Posted - 11/13/2007 :  00:53:52   [Permalink]  Show Profile Send Dude a Private Message  Reply with Quote
OFFC said:
congratulations missing my point, clearly it is not a natural process by any stretch of the imagination.

You are clearly not using the same definition of natural as others here are. Human beings are a part of nature, so I'm not sure how you can classify anything we do as "unnatural".

Irrational fear is a bad thing, don't let it get the best of you.

I heard the guy who cloned the first large mammal (Dolly the sheep) come out strongly against cloning actual humans (as opposed to stem cells etc) since the long term health of cloned animals is often poor (Dolly was euthanzed well short of the normal sheep life expectancy because of athritis that was related to her being a clone).
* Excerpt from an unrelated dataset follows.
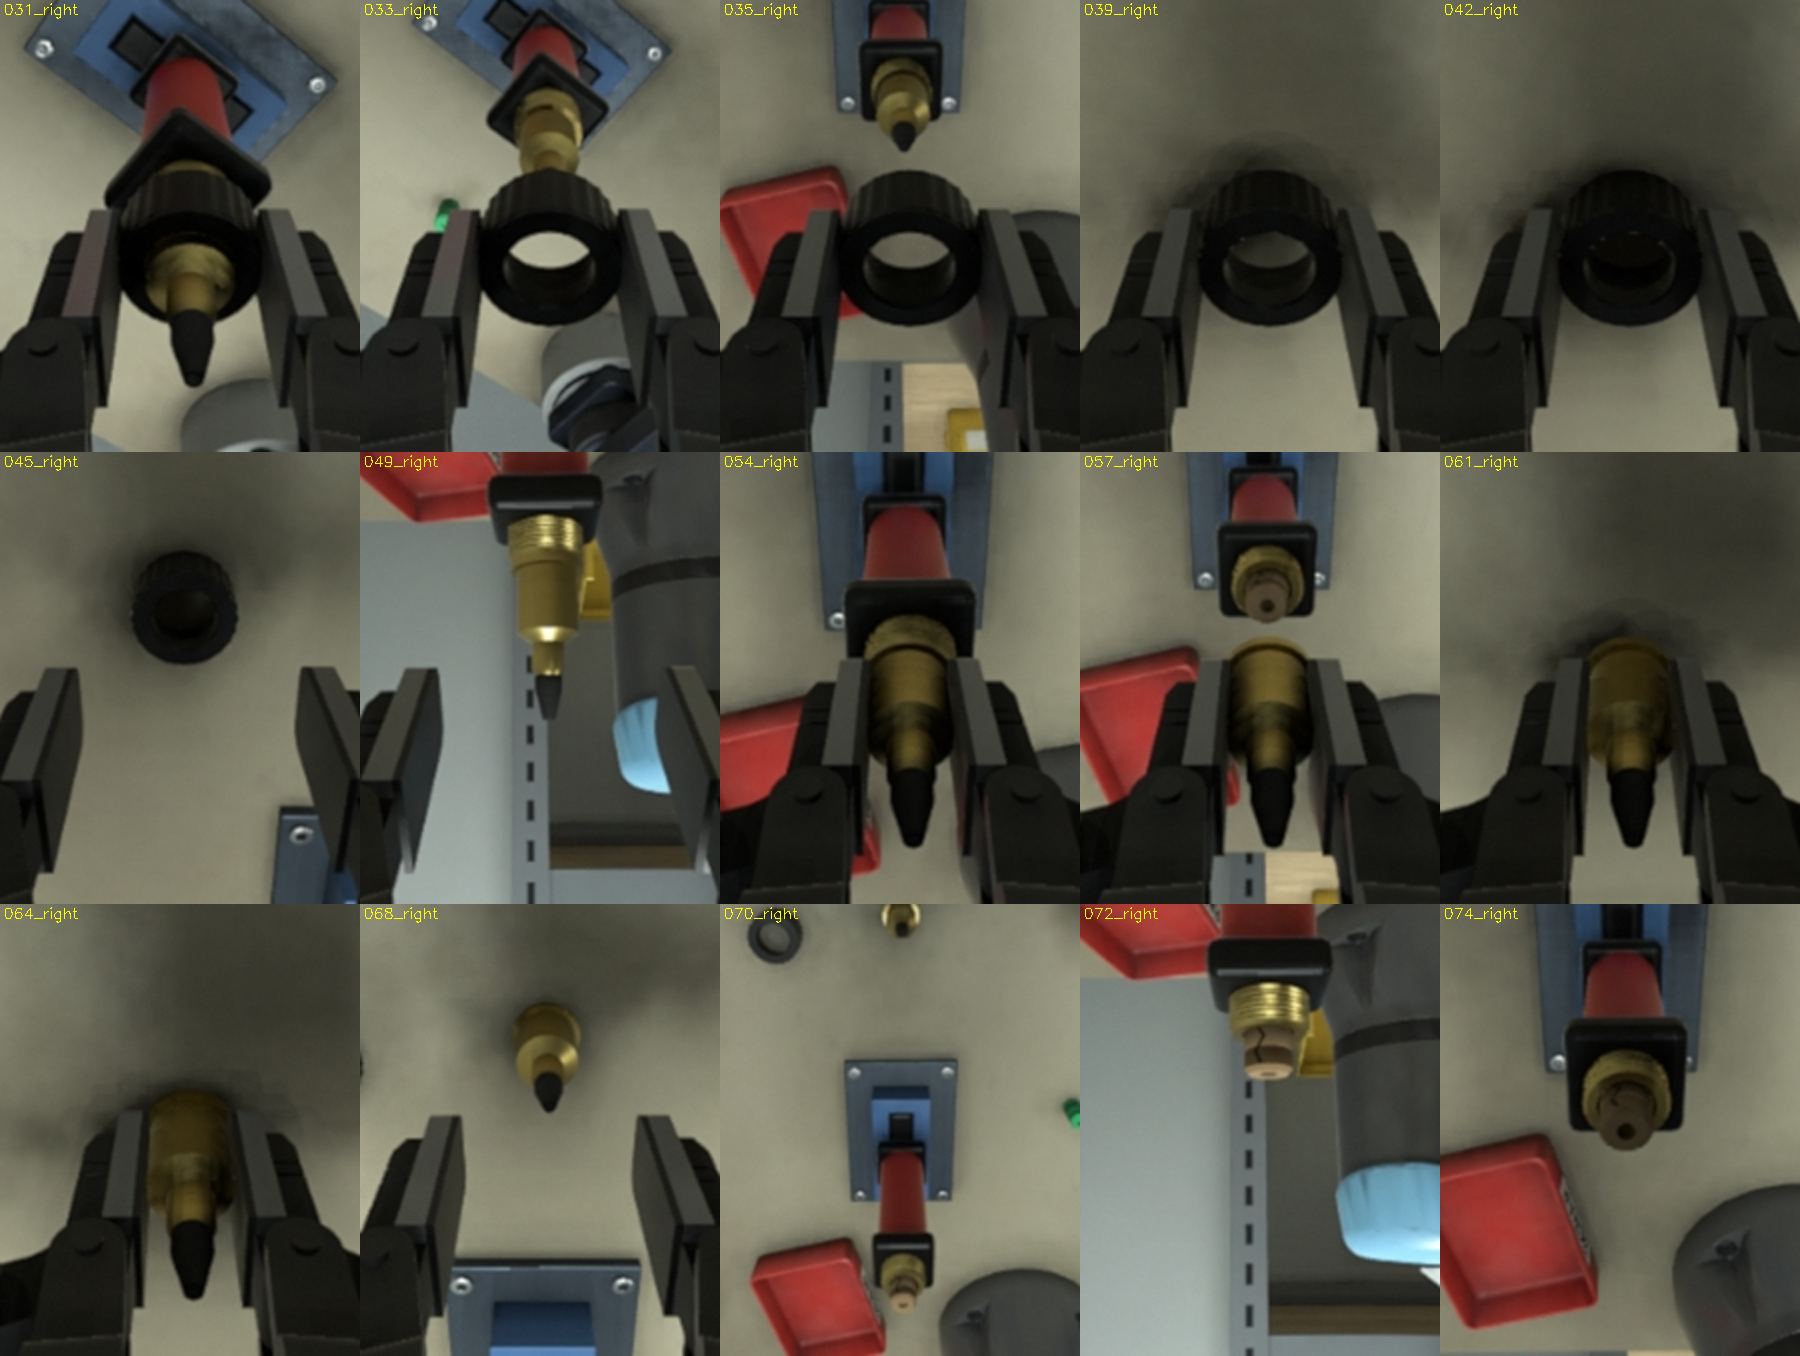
As I understand it clones have shorter telomeres at the ends of there chromosomes than do regular animals and start running into replication errors much sooner as result.

Source?

Because Dolly the sheep was sick with ovine pulminary adenocarcinoma. A chronic and contagious disease in sheep and goats that is caused by a retrovirus (JSRV). Just plug "dolly the sheep" into wiki.

Also, I have not heard any such story about any of the scientists on the team that cloned Dolly. It would be interesting if you could provide some documentation.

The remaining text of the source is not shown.